Geben Sie etwa fünf Milliliter Wasser auf die Oberfläche des Transilluminators und übertragen Sie das Gel dann direkt auf den Transilluminator. Stellen Sie mit der Software den Filter auf UV 605 ein und schalten Sie den langwelligen UV-Transilluminator ein. Nehmen Sie mehrere Bilder mit unterschiedlichen Belichtungszeiten auf und achten Sie darauf, das UV-Licht zwischen den Bildern auszuschalten, um eine Verschlechterung der Fluoreszenz zu vermeiden.

Stellen Sie sicher, dass mindestens zwei der Bilder keine gesättigten Bänder aufweisen. Speichern Sie die Dateien als hochauflösende TIFF-Bilder. Gezeigt wird ein repräsentatives Gel eines Standard-PACE-Assays für den Mannangehalt an der Zellwand.

Die Bahnen eins, zwei und drei zeigen eine Leiter von kommerziell gekauften Oligosacchariden mit einer Konzentration von fünf, 10 bzw. 50 Picomolen. Spur vier zeigt einen Mannanase-Verdau von Konjak-Glucomannan, der als Positivkontrolle sowohl für den enzymatischen Aufschluss als auch für die Derivatisierungsreaktion in Gegenwart des Enzyms und der Puffersalze dient. Bahn fünf zeigt den PACE-Fingerabdruck eines Wildtyp-Arabidopsis-Stammes.

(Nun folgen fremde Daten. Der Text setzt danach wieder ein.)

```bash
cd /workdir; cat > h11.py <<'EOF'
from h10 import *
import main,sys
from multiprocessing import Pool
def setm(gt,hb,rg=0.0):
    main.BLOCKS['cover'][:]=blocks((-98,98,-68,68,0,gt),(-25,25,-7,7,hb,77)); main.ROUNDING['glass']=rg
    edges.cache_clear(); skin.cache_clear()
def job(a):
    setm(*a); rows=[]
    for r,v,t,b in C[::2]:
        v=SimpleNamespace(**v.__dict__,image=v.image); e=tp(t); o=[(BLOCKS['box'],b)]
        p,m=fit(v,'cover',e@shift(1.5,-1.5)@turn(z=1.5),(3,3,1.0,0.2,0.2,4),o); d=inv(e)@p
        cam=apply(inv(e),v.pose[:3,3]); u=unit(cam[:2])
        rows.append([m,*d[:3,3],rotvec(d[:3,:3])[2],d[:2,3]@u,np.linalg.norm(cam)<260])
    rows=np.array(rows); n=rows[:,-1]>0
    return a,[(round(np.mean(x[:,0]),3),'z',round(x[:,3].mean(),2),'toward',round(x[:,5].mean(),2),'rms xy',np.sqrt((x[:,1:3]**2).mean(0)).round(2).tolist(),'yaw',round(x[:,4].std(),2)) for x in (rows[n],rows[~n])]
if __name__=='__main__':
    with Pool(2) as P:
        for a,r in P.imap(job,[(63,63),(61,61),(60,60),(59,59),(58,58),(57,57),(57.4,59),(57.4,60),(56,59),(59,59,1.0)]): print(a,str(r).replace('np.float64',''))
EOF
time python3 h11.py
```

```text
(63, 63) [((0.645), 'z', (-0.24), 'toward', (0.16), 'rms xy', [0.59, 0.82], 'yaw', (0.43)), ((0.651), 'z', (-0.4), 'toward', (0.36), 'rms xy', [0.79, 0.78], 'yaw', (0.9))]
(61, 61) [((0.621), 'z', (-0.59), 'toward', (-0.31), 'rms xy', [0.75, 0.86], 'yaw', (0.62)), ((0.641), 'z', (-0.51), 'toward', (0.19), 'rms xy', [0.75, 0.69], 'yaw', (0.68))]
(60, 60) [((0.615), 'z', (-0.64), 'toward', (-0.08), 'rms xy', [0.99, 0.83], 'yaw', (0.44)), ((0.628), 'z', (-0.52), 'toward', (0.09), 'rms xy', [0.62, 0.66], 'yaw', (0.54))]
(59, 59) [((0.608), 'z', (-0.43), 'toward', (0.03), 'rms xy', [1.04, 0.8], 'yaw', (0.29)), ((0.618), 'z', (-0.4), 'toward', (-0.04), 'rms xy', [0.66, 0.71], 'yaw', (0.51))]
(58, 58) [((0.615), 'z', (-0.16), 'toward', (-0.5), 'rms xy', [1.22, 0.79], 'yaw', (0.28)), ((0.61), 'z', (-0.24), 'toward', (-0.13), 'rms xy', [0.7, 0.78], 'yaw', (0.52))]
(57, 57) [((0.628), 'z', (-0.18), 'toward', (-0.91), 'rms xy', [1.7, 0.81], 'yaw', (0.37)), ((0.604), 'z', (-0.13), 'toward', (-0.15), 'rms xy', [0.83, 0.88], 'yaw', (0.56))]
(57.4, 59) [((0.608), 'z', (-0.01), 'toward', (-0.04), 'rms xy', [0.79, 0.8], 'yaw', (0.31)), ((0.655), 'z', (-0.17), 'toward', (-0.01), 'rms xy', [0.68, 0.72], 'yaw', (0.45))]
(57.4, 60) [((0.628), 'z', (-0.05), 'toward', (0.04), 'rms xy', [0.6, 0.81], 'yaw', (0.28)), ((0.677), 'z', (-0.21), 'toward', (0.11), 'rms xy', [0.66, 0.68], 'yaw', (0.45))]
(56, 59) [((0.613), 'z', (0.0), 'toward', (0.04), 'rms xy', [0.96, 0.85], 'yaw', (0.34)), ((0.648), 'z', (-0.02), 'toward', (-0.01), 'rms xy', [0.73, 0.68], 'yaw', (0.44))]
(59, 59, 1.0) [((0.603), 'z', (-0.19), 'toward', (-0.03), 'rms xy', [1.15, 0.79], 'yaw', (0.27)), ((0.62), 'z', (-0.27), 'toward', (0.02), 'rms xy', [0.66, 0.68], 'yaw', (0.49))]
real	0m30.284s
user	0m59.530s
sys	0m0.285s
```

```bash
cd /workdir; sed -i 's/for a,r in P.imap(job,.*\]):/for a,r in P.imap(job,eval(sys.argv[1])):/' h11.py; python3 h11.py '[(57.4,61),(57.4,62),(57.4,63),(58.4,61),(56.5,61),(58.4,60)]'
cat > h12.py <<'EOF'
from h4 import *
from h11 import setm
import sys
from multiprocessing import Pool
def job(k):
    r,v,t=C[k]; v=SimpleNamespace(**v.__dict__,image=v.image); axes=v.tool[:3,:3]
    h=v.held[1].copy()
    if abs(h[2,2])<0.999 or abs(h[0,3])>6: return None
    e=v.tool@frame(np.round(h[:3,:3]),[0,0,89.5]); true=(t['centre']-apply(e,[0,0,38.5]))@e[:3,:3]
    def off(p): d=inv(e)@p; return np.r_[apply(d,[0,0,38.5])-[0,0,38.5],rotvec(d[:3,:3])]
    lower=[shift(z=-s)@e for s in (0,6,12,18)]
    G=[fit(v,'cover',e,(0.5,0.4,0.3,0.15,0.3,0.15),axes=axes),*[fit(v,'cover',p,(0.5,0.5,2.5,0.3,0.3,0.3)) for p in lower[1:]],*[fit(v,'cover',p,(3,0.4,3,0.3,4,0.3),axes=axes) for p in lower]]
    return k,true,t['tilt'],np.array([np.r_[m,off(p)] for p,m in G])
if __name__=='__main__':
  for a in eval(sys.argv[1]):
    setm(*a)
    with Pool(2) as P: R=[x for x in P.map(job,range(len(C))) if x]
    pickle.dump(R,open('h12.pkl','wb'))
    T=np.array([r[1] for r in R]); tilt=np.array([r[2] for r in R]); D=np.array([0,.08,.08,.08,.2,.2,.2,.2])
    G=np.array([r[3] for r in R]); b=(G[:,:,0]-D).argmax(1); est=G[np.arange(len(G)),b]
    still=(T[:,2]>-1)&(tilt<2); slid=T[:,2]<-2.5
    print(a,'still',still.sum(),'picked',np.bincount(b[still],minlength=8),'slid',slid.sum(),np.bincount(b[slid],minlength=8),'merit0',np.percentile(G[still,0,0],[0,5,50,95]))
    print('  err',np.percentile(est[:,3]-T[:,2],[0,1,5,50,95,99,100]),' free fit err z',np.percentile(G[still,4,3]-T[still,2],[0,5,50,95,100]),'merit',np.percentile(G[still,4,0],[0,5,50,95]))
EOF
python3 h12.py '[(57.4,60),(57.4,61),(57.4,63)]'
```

Spur sechs zeigt den PACE-Fingerabdruck des Stängels einer Arabidopsis-Pflanze, der die Mannan-Synthase des Hauptstamms fehlt. Im Vergleich zum Wildtyp ist nur eine geringe Menge an Mannan vorhanden, was durch die reduzierten Bandenintensitäten für alle Mannanase-abgeleiteten Oligosaccharide belegt wird. Spur 10 zeigt den PACE-Fingerabdruck von Kiefernholz, das Galactoglucomannan enthält und ein Muster an freigesetzten Oligosacchariden aufweist, das sich deutlich von dem von Arabidopsis unterscheidet.

Spur sieben, acht, neun und 11 sind verschiedene Negativkontrollen, die unspezifische Banden aufweisen, die mit Sternchen gekennzeichnet sind und von der Analyse ausgeschlossen werden sollten. Nachdem Sie sich dieses Video angesehen haben, sollten Sie ein wirklich gutes Verständnis dafür haben, wie Sie die Struktur von Mannan mit PACE analysieren können. Sobald diese Technik gemeistert ist, kann sie unter Verwendung verschiedener Glykosylhydrolasen auf andere Polysaccharide von Interesse angewendet werden.

Wir haben diese Technik erfolgreich auf viele andere Pflanzenarten neben Arabidopsis sowie auf andere Nicht-Pflanzenarten wie Hefemannan angewendet.